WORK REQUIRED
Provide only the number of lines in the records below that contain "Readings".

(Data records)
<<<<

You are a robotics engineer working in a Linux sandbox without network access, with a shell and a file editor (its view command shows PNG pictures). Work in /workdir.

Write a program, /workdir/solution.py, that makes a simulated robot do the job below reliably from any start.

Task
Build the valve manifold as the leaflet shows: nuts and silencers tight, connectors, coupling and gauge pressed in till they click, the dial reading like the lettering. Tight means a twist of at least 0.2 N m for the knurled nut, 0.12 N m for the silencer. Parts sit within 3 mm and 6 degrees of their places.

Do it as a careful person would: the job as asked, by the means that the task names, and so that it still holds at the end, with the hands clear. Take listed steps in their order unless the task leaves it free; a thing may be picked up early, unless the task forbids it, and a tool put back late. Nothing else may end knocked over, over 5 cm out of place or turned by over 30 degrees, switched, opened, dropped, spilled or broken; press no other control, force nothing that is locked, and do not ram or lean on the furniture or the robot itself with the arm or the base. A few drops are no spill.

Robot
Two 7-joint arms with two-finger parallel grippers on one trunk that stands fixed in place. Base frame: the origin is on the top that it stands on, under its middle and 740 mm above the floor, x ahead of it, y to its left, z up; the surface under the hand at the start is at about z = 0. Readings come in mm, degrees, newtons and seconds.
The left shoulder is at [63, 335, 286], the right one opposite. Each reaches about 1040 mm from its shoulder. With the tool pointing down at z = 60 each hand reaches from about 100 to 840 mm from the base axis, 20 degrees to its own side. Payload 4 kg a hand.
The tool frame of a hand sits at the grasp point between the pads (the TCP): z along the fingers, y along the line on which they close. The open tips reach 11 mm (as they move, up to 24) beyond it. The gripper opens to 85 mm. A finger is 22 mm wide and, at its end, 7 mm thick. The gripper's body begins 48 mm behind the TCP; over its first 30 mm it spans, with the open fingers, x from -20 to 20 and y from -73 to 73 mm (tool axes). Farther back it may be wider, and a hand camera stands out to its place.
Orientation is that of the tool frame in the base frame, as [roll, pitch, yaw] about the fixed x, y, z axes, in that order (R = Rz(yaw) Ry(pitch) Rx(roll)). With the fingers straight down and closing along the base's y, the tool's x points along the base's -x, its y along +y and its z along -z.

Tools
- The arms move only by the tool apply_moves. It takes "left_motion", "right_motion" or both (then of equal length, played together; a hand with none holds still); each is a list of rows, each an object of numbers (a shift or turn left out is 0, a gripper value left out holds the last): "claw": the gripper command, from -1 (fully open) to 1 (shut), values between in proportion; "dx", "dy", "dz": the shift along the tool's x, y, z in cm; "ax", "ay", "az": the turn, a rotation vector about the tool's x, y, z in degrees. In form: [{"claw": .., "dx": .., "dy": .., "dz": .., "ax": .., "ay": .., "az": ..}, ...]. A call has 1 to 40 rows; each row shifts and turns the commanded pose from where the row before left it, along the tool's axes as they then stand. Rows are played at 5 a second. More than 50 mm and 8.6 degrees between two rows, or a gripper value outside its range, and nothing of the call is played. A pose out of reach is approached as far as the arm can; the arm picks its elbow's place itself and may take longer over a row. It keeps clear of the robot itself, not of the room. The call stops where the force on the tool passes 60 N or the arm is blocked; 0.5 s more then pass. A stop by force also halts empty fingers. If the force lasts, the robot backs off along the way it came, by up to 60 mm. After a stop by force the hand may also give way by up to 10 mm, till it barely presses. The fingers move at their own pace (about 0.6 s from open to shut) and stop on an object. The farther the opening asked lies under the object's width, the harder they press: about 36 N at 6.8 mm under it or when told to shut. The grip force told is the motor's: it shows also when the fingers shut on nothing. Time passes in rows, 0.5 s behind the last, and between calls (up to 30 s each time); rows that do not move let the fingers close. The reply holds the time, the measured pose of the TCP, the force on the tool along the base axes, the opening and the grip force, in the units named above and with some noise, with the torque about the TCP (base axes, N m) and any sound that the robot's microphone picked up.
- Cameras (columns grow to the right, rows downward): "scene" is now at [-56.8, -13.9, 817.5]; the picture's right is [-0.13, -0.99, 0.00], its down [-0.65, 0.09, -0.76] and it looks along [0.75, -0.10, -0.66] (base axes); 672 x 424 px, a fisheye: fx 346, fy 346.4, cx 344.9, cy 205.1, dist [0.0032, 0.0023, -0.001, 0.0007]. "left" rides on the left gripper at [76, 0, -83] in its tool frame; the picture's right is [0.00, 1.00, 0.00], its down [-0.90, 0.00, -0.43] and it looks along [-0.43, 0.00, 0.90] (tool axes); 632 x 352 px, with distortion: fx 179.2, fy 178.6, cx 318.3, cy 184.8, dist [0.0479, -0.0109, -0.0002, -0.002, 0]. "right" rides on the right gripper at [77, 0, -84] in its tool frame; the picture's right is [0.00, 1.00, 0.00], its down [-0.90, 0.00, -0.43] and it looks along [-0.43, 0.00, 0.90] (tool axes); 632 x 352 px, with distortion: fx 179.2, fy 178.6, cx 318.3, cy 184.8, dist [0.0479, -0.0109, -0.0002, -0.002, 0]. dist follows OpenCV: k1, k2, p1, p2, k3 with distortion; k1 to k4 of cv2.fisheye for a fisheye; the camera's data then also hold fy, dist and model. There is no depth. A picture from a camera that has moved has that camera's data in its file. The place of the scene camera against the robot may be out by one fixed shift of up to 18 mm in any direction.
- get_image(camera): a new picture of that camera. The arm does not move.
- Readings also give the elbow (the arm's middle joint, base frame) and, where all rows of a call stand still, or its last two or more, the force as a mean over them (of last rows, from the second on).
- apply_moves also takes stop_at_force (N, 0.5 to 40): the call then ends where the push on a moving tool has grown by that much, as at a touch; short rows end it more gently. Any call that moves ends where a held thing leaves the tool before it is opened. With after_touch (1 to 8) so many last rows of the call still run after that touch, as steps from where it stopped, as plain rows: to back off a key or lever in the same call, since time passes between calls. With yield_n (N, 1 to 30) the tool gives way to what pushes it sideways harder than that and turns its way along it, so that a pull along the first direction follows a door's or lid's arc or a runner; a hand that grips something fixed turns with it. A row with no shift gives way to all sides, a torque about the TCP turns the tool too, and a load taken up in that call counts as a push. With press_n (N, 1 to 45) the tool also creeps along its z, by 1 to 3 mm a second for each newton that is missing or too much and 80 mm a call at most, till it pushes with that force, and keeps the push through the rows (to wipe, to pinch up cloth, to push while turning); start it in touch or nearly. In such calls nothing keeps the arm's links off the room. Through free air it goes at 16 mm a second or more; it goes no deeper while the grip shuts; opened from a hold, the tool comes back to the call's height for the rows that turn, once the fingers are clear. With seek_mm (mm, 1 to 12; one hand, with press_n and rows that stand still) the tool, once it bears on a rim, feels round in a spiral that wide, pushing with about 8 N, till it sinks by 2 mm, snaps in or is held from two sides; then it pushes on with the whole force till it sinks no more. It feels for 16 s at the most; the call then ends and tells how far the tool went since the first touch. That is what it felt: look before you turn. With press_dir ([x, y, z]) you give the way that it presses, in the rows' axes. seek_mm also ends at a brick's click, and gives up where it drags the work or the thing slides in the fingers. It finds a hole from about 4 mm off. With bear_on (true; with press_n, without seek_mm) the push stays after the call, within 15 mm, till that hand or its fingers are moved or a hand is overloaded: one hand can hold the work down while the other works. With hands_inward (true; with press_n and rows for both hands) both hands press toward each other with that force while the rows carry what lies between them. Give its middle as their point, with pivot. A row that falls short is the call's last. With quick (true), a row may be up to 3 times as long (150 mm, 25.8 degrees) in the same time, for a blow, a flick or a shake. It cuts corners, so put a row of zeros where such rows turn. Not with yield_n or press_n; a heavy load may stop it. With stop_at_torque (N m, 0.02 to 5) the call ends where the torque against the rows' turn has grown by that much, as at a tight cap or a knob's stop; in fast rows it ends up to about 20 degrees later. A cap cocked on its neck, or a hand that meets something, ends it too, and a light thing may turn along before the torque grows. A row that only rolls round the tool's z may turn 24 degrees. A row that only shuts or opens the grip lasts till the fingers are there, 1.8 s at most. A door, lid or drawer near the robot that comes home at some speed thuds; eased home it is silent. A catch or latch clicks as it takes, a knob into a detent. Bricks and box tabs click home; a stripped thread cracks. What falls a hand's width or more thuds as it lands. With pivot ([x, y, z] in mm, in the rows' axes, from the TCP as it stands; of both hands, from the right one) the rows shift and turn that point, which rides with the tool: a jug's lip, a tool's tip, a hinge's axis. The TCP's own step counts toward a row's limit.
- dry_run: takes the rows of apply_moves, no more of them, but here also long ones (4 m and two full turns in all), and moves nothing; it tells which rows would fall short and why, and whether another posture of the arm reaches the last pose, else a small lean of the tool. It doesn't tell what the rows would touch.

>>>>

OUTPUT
2